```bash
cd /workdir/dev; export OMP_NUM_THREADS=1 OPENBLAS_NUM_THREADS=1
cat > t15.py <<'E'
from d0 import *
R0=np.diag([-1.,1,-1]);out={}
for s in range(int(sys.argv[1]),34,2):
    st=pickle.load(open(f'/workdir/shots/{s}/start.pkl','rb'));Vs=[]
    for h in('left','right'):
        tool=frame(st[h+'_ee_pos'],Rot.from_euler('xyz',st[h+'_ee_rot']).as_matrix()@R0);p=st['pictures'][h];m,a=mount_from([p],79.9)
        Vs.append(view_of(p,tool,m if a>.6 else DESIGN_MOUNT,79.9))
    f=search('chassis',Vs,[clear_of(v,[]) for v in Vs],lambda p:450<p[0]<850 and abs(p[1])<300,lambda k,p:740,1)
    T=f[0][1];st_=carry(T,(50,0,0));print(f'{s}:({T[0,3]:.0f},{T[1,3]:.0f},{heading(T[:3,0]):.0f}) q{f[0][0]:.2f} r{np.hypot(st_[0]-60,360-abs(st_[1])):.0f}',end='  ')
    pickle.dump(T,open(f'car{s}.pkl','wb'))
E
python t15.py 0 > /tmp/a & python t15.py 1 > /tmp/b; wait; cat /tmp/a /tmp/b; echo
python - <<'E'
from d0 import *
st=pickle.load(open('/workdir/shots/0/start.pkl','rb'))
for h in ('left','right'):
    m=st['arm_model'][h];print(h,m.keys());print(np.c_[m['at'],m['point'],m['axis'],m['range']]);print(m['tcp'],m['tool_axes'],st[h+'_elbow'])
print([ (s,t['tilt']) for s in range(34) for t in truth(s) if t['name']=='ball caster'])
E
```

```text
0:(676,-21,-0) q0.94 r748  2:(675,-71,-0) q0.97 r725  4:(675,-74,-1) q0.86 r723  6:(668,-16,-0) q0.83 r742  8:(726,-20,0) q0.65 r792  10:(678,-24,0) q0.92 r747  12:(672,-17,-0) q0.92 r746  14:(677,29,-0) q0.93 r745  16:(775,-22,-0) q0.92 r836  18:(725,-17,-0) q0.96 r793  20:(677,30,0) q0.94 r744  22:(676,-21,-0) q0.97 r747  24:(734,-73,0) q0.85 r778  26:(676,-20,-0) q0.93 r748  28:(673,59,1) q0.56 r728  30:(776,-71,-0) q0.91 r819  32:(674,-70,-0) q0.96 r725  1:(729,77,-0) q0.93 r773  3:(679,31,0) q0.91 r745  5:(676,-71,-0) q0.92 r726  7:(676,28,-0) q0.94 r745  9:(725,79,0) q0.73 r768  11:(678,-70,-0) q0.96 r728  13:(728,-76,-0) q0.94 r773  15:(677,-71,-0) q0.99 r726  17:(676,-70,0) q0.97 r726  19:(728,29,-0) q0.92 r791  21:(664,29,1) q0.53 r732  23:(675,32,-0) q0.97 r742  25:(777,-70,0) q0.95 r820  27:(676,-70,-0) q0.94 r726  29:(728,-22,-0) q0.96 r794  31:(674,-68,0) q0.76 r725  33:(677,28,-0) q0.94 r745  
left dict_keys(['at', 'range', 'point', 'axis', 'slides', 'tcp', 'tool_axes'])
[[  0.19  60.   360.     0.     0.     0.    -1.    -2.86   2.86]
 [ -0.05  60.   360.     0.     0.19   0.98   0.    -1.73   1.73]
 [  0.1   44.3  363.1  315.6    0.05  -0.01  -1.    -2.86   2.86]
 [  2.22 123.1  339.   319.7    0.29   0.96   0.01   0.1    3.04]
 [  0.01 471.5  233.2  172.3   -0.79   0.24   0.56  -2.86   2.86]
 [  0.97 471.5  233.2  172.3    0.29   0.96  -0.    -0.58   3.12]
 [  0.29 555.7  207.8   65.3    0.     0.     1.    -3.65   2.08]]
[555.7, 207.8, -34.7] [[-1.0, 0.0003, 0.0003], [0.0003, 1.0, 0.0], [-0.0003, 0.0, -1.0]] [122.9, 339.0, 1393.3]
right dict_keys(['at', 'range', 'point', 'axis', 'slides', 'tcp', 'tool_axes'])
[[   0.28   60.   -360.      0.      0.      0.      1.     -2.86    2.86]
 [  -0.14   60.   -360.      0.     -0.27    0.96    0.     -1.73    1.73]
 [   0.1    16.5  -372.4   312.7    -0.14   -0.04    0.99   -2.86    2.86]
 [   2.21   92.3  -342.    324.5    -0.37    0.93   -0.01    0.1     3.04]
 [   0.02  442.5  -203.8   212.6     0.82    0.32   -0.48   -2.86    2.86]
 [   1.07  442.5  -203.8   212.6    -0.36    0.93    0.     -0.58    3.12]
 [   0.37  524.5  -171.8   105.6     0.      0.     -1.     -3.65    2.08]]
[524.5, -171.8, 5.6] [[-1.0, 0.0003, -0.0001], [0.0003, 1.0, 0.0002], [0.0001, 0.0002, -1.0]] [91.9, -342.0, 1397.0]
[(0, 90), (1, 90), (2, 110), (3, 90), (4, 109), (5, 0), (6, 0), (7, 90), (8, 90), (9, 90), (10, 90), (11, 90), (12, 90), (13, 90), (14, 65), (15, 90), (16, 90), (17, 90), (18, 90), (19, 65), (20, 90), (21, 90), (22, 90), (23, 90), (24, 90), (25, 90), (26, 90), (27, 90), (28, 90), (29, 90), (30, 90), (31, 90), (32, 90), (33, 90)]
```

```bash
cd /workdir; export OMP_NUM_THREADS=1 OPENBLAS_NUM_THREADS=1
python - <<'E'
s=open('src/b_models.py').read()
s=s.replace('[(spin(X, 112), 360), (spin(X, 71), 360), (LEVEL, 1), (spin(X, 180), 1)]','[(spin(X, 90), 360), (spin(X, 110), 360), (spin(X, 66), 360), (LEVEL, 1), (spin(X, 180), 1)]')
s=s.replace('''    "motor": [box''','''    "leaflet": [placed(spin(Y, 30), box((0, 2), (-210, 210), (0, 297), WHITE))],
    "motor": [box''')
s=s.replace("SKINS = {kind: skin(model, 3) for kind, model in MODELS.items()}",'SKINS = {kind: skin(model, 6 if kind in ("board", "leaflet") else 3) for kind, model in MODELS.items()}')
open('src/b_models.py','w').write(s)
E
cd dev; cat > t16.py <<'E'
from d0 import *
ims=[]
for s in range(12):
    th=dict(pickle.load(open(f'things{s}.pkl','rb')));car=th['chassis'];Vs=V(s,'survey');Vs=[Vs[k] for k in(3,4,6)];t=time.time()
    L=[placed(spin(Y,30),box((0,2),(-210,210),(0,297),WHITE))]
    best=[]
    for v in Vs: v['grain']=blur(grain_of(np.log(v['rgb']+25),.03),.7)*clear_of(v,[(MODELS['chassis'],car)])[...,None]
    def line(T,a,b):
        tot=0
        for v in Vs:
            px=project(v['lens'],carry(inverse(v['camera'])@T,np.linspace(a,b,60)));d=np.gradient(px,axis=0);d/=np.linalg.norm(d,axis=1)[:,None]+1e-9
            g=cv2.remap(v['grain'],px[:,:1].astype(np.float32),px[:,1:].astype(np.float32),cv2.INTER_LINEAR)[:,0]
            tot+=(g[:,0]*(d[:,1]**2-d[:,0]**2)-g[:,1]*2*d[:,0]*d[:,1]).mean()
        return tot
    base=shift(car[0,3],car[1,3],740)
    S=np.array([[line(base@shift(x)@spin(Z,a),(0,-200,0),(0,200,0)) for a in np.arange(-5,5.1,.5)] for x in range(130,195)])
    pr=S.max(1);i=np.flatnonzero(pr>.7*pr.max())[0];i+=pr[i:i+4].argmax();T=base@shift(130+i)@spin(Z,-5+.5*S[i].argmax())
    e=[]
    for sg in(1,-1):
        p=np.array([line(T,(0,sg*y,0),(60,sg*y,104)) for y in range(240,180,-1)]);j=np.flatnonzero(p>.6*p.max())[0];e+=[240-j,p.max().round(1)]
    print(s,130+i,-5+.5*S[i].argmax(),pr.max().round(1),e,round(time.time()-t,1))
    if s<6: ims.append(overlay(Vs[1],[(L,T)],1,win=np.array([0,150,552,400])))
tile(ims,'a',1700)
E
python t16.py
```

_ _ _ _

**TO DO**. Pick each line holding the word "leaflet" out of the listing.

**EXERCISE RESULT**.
s=s.replace('''    "motor": [box''','''    "leaflet": [placed(spin(Y, 30), box((0, 2), (-210, 210), (0, 297), WHITE))],
s=s.replace("SKINS = {kind: skin(model, 3) for kind, model in MODELS.items()}",'SKINS = {kind: skin(model, 6 if kind in ("board", "leaflet") else 3) for kind, model in MODELS.items()}')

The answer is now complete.